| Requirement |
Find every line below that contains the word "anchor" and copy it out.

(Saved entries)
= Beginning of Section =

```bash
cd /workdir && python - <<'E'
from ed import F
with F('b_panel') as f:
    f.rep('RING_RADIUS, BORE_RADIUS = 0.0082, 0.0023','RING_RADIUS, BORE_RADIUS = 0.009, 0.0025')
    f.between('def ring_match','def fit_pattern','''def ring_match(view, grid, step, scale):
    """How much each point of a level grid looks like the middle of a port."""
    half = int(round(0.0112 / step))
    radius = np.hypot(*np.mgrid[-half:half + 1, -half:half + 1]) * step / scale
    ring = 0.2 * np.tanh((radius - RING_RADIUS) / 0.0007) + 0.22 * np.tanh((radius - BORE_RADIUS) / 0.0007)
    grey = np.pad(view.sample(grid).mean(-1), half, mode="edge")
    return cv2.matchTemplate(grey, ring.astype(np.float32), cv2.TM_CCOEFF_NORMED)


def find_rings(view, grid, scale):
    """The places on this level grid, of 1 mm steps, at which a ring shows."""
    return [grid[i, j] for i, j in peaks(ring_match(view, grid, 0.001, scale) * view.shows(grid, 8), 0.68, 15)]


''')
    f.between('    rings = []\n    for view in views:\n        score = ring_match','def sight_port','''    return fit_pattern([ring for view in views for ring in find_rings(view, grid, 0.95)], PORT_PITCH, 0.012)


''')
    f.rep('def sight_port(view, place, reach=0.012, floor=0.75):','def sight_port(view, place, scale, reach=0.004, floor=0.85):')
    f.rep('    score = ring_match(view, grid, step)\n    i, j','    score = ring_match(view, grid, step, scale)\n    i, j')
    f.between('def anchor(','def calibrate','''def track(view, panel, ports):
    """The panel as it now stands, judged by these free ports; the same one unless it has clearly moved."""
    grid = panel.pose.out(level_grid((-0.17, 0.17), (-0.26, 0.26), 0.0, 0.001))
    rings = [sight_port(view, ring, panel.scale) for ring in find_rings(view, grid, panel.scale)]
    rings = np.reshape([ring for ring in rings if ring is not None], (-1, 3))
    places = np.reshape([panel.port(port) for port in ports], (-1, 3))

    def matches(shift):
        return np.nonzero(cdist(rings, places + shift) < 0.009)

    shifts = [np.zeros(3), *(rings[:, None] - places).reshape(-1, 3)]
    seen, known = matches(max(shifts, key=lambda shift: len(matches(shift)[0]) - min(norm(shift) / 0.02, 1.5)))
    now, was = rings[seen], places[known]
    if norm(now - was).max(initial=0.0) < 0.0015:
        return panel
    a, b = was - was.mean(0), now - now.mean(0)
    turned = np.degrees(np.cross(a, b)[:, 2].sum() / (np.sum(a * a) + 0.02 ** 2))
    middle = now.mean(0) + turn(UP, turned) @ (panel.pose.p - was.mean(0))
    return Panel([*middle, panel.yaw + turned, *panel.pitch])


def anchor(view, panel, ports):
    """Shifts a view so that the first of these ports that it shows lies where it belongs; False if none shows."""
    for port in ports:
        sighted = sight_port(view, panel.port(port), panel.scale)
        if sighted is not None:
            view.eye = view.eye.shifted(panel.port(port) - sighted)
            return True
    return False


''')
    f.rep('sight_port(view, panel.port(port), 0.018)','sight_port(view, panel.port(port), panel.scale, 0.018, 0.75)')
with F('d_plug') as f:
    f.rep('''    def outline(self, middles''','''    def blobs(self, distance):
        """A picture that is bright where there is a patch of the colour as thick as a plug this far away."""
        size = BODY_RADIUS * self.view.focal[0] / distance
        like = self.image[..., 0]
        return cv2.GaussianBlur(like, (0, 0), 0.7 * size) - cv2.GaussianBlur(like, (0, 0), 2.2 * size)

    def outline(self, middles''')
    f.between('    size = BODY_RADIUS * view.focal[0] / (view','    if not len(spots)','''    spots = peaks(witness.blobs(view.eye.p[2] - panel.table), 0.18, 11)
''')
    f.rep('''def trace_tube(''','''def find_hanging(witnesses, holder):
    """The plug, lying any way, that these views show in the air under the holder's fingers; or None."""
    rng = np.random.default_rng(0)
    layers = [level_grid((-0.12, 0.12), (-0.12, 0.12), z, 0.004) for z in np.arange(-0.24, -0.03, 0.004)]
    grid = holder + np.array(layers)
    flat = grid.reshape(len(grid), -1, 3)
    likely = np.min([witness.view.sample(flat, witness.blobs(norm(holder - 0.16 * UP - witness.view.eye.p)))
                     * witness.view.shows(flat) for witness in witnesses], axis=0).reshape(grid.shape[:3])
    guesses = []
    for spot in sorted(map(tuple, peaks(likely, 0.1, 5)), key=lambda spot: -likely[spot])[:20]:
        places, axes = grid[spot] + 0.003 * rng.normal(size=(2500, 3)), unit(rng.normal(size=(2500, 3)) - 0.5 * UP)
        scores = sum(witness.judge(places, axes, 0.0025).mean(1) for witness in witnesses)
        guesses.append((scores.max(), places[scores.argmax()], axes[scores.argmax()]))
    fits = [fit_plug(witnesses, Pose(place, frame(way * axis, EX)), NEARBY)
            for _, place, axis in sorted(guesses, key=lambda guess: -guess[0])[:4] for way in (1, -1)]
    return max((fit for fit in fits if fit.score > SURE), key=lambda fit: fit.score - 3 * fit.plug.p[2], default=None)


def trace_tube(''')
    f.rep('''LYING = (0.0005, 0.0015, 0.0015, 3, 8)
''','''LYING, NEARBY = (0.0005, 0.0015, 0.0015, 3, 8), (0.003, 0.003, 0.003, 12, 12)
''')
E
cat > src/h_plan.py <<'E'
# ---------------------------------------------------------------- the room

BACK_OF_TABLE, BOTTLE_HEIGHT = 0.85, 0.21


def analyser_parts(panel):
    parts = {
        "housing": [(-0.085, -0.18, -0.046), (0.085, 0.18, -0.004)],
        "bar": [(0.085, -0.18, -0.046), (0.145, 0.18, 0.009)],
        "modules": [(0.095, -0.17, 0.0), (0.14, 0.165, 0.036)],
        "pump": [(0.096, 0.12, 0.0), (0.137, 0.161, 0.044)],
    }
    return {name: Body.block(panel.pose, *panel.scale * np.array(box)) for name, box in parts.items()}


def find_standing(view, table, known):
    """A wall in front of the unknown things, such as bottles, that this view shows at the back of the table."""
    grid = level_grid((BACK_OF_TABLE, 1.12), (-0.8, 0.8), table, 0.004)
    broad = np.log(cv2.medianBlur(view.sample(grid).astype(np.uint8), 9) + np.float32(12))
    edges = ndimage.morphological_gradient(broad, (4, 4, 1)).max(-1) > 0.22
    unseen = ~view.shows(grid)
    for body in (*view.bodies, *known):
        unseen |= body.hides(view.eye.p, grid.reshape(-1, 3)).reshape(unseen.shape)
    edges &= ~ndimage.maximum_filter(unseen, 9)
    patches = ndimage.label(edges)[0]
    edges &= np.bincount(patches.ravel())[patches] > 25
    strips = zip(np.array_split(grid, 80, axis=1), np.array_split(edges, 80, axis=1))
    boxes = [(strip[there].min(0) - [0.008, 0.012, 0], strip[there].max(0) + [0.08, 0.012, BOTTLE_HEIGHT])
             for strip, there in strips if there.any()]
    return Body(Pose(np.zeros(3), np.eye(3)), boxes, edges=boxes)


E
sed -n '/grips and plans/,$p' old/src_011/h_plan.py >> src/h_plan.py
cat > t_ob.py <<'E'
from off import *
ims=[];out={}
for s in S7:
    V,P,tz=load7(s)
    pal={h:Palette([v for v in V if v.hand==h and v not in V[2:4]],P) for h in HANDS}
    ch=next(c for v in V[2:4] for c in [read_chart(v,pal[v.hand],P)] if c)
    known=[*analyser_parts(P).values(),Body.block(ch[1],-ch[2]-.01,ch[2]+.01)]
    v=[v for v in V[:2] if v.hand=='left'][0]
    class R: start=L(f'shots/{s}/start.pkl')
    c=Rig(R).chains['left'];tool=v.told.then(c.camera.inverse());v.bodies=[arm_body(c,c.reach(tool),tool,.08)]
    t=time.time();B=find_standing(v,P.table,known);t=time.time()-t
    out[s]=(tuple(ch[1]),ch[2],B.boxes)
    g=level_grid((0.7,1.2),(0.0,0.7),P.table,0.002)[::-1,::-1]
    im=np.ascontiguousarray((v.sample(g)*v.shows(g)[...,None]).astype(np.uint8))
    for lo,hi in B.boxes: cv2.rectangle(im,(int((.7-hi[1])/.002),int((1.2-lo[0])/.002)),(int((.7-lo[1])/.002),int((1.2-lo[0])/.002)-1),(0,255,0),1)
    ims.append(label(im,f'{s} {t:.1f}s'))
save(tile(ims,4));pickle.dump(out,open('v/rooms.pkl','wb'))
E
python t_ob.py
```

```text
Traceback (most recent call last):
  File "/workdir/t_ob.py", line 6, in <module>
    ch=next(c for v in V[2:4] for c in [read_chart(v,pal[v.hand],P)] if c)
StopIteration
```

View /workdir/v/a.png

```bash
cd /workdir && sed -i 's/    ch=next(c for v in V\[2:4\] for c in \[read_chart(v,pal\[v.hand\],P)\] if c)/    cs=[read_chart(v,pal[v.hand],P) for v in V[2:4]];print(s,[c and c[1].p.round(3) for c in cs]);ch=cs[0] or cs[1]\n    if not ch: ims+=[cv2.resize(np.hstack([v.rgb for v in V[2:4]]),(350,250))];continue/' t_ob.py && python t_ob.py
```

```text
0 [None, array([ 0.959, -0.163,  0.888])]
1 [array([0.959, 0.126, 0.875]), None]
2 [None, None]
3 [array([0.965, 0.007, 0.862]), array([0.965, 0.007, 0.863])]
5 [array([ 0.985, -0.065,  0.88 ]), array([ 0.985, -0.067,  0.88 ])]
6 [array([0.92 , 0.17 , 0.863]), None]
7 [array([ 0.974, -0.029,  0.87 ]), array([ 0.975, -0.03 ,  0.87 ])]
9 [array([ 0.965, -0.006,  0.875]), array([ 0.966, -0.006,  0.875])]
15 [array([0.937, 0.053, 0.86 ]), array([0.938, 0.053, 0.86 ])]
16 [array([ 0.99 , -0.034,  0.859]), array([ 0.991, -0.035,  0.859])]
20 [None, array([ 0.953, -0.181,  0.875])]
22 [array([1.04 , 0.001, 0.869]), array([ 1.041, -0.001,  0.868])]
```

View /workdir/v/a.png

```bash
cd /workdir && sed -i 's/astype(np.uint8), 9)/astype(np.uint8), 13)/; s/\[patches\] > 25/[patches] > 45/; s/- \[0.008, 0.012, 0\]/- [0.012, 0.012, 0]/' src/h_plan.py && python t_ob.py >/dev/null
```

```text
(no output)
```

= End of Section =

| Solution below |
    f.between('def anchor(','def calibrate','''def track(view, panel, ports):
def anchor(view, panel, ports):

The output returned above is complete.